Joe Heck – November 22, 2009 #

Nice writeup! I’ve been won­der­ing about nose & django together, but hadn’t yet found the django-​nose piece.

Did you have to do much work on the system host­ing Hudson to enable vir­tualenv? Would love to see/hear what you spe­cific build steps look like for this setup.

Chris – November 23, 2009 #

Joe,

Didn’t have to do much to get it to use the virtualenv.

I’m run­ning the tests via a shell job, so all I had to do was create the vir­tualenv and source it.

This gist http://​gist.​github.​com/​2​40296 is pretty much our build com­mand.
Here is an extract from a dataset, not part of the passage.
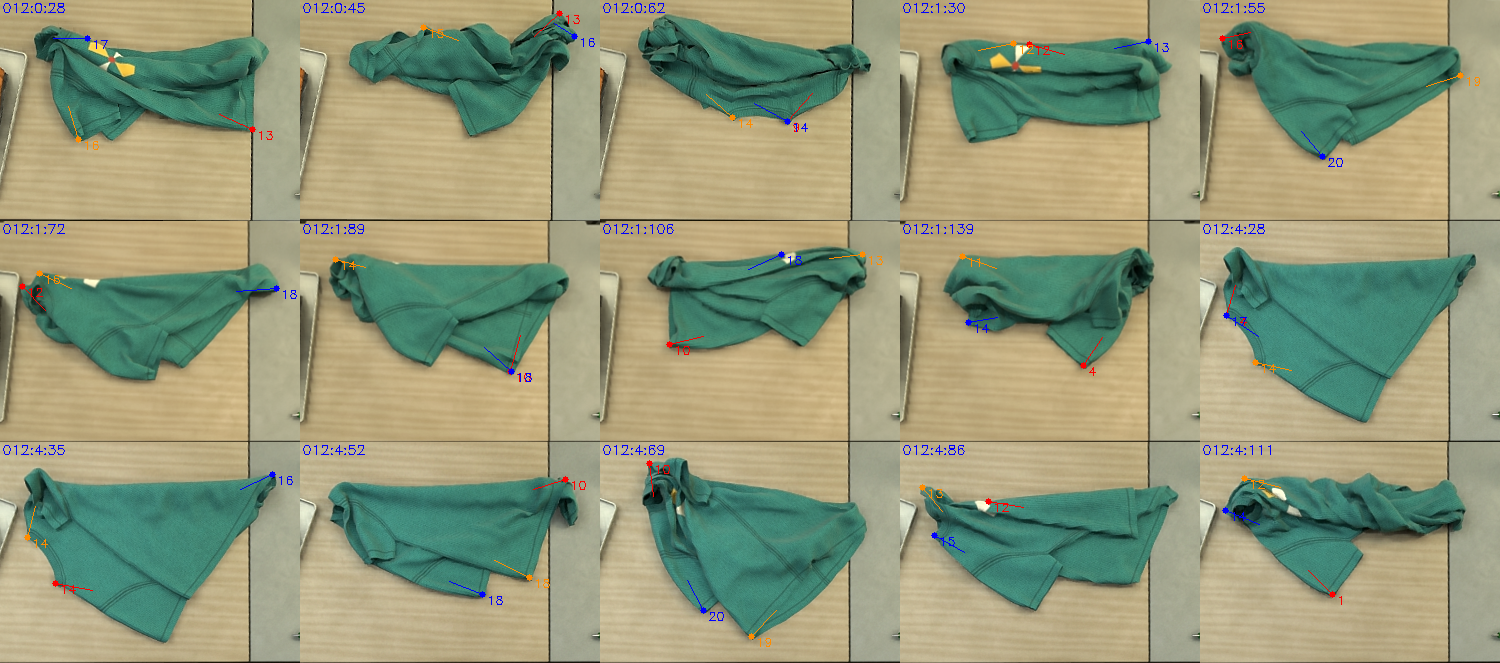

Then we have one other build com­mand for pylint using what you had in your tutorial.

Stavros – December 10, 2009 #

Hello, I love your guide (and the final result), but I don’t like having to install a fork of offi­cial pack­ages (it’s a bit hard to main­tain). Do you think your changes could ever see their way upstream?

Chris Heisel – December 10, 2009 #

Stavros,

Thanks! Two thoughts, you can give the folks at Nose a ping, I sent the main­tainer a pull request on Bit­Bucket, but haven’t heard back.

I’ll also look and see if I can make a plugin that’d do the same thing my patch is doing.

Chris

Chris – December 12, 2009 #

Stavros,

Give this plugin I whipped up a try, it should com­pli­ment nose’s built-​in cov­er­age plugin, adding the XML output: nose-​xcover

Stavros – December 30, 2009 #

I just tried your plugin, it is much better and I have gotten every­thing work­ing fine (after set­ting up your plugin nose couldn’t find it, but I copied the module man­u­ally in /site-​packages/). The cov­er­age and nosetests xml files are gen­er­ated fine, but for some reason Hudson reports my tests as failed, even though nosetests.xml has failures=”0″…

I’ll figure it out sooner or later, thanks for grant­ing my request!

Stavros – December 30, 2009 #

Hmm, tests pass but Hudson reports a failed build. Could this be because I’m just run­ning man​age.py test?

Stavros – December 30, 2009 #

Word to the wise, don’t use the pypi ver­sion of django-​nose, get the one from github.

jacob – February 13, 2010 #

Hi Chris, First, apolo­gies, I’m a python/django noob. When you say to “create a test set­tings module for your appli­ca­tion,” what exactly does this mean? If I merely parse the state­ment word-​by-​word, given my rudi­men­tary knowl­edge, I take it that I should create a file with a .py exten­sion (i.e. a module) in (one of (or all of?)) the appli­ca­tion direc­to­ries in my django project. Is that cor­rect? If so, does it matter what the module is named? Is some­thing some­where sup­posed to refer to it? Which of my django appli­ca­tions should con­tain it? Where exactly in the dir struc­ture of the appli­ca­tion should it go? Does this assume one Hudson project per django app?

Chris – February 22, 2010 #

Jacob,

The set­tings module is a reg­u­lar python file that can live any­where on your Python path. It’s doc­u­mented on the “Django Web site”:http://docs.djangoproject.com/en/1.1/topics/settings/

Often times folks will have a set­tings module in their project folder, or if you’re build­ing a reusable appli­ca­tion you might have a set­tings file for test­ing inside that application.

My Hudson con­fig­u­ra­tion doesn’t assume one appli­ca­tion per Hudson project. You could run a large test suite con­tain­ing many appli­ca­tions if you wanted.

Jacob – March 4, 2010 #

Thanks!

Tobias McNulty – March 11, 2010 #

As another resource, Colin, one of the guys I work with, just did a writeup of our Django/Hudson setup here at Caktus:

http://​www.​cak​tus​group.​com/​b​l​o​g​/​2​0​1​0​/​0​3​/​0​8​/​d​j​a​n​g​o​-​a​n​d​-​h​u​d​s​o​n​-​c​i​-​day-1/

It walks you through set­ting up a new Hudson instal­la­tion to test a Django project – hope some­one finds it useful!